Tupelo has long history of approving FAA grants

By Emily Le Coz/NEMS Daily Journal

TUPELO – The federal grant rejected on Tuesday by city leaders who deemed it a dubious, last-minute request by the airport is the same type of grant they have approved nearly every year since 1974.
In most cases, the City Council approved these Federal Aviation Administration grants for airport improvements within two weeks of their offer from the FAA, according to FAA records provided by the Tupelo Regional Airport. In at least nine cases, the council approved the grants within one day, records show.
Tupelo Regional Airport has received nearly $40 million in city-approved FAA grants since 1974 for a host of projects like constructing a traffic control tower, extending the runway, conducting a noise study and renovating its terminal building.
The city’s relationship with FAA grants actually dates back to 1949, when it got its first $30,000 to acquire the land for the airport itself.

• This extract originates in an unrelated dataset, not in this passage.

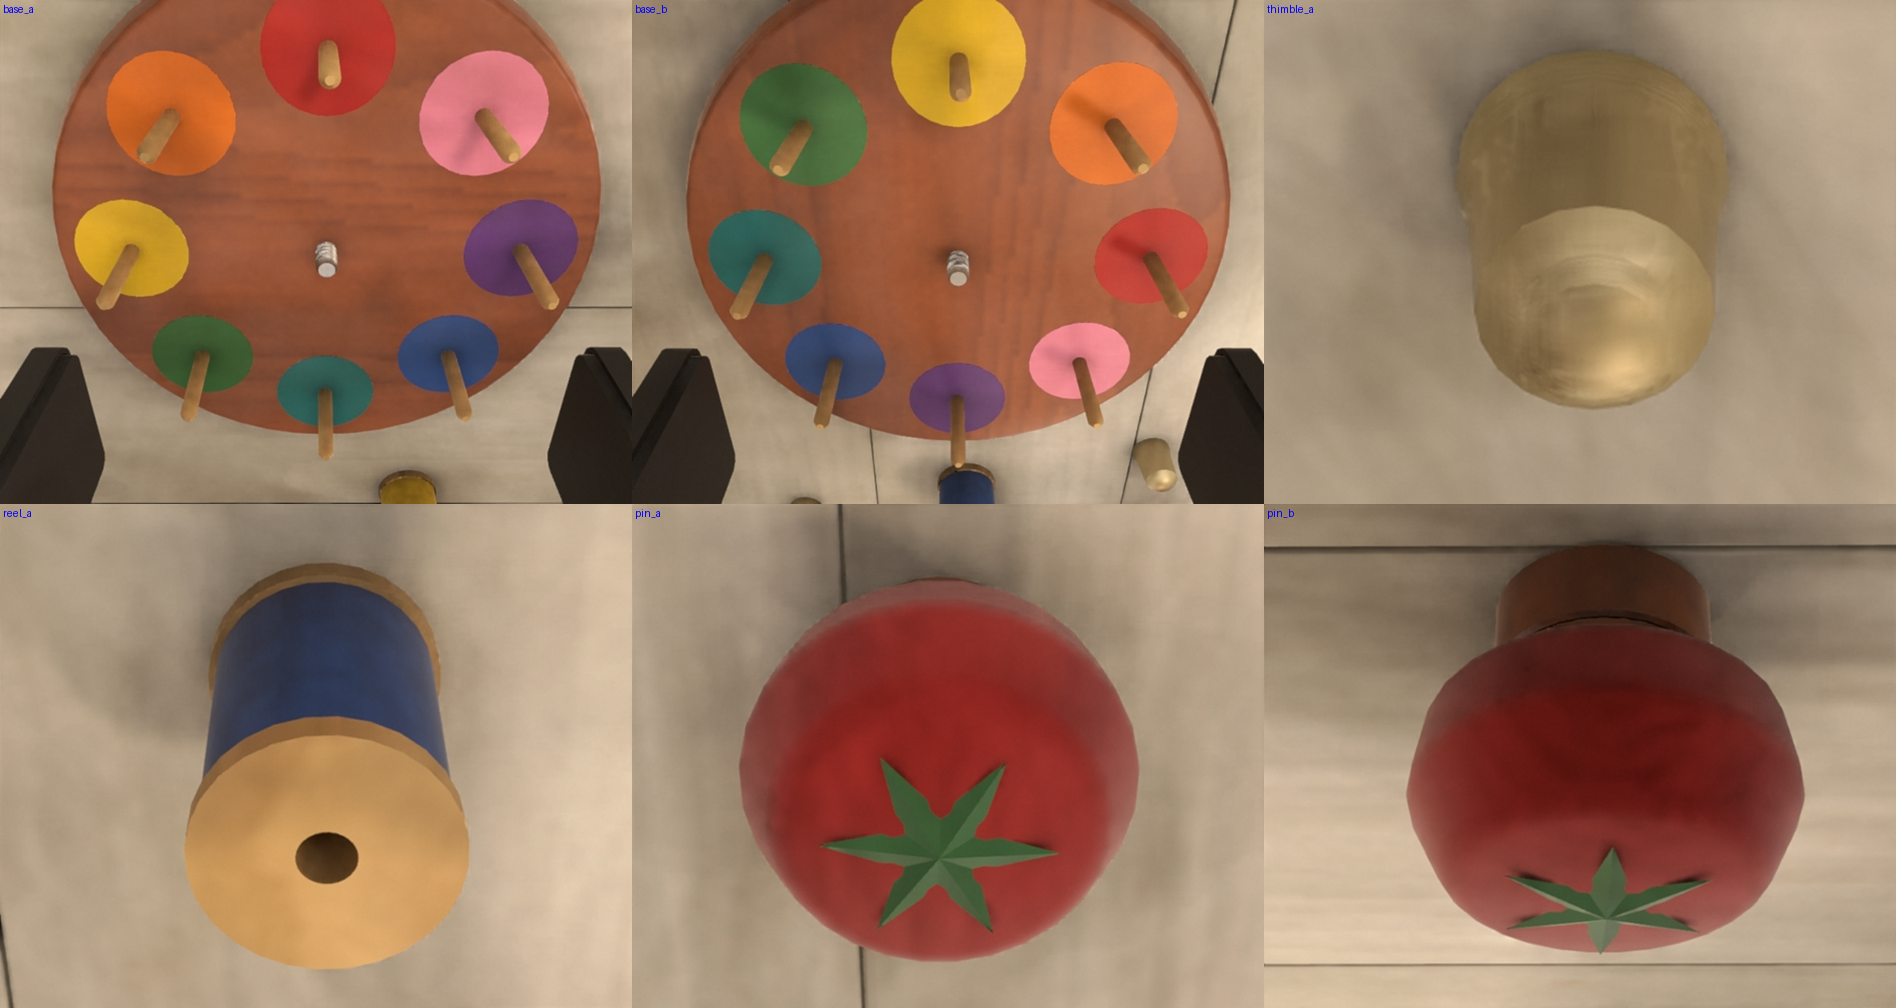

It got an additional $90,000 in 1950 to construct the runway, taxiway, parking apron and administration building.
The latest grant, offered by the FAA on Aug. 10, would provide $1.85 million for security system improvements, taxiway rehabilitation, concrete apron expansions and a new air-conditioning system.
The city would have paid a 2.5 percent match – $48,854.
Airport Executive Director Josh Abramson had hoped to pair the grant with other state, regional and federal monies either anticipated or already received for other improvements to airport property.
But council members rejected the grant in a 5-2 vote. Ward 1 Councilman Markel Whittington and council President Fred Pitts of Ward 2 were the grant’s sole advocates.
Those who voted against the grant said it was thrust upon them without warning, wasn’t explained to their satisfaction, and would mostly benefit Universal Asset Management, a private company leasing airport property.
“I usually try to support things progressive for the city, but I have reluctantcy supporting this,” said Ward 4 Councilwoman Nettie Davis. “I can’t support this until we get some more clarification on it.”
UAM’s lease agreement with the city and airport requires some improvements to the facility, which had been damaged prior to its arrival by the previous owner: the Mississippi National Guard.
“There is existing damage, but it was never built properly and it’s not safe for airport operations,” Abramson said. “I don’t care who’s over there, you can’t taxi around to the apron without tearing up the airplane because of the drop-off on the taxi lane. This was the condition that this facility was in when the city agreed to buy.”
The city and airport purchased the National Guard’s former Army Aviation Support Facility for $1.8 million five years ago. UAM pays the airport $85,000 annually to lease the facility, which in turn helps pay off the airport’s debt. That annual lease payment eventually will climb to $115,000.
But the existing taxiway and apron damage have rendered some of the leased property inaccessible, forcing UAM to park jets in other areas. At least one council member had complained about this upon rejecting the grant.
Council and airport officials are expected to meet at 4 p.m. Monday to discuss the grant and determine whether enough support exists to hold another vote. If it’s not approved by midnight Monday, the city will lose it for good, said Mayor Jack Reed Jr.
Abramson agreed the grant has a short turnaround from offer to the necessary approval, but he said it always has been that way because of an FAA requirement to use actual bids when requesting the funds.
“I cannot accept the grant based on estimates,” he said. “I can only accept a grant based on bid prices, and you usually can’t hold a contractor in more than 60 days without paying a premium.”
The airport held bid openings earlier this summer and selected contractors for the project before submitting its application to the FAA on July 30. The FAA offered Tupelo the grant 11 days later. It was up for a council vote 10 days after that.
“Everything,” Abramson said, “is last minute with the FAA.”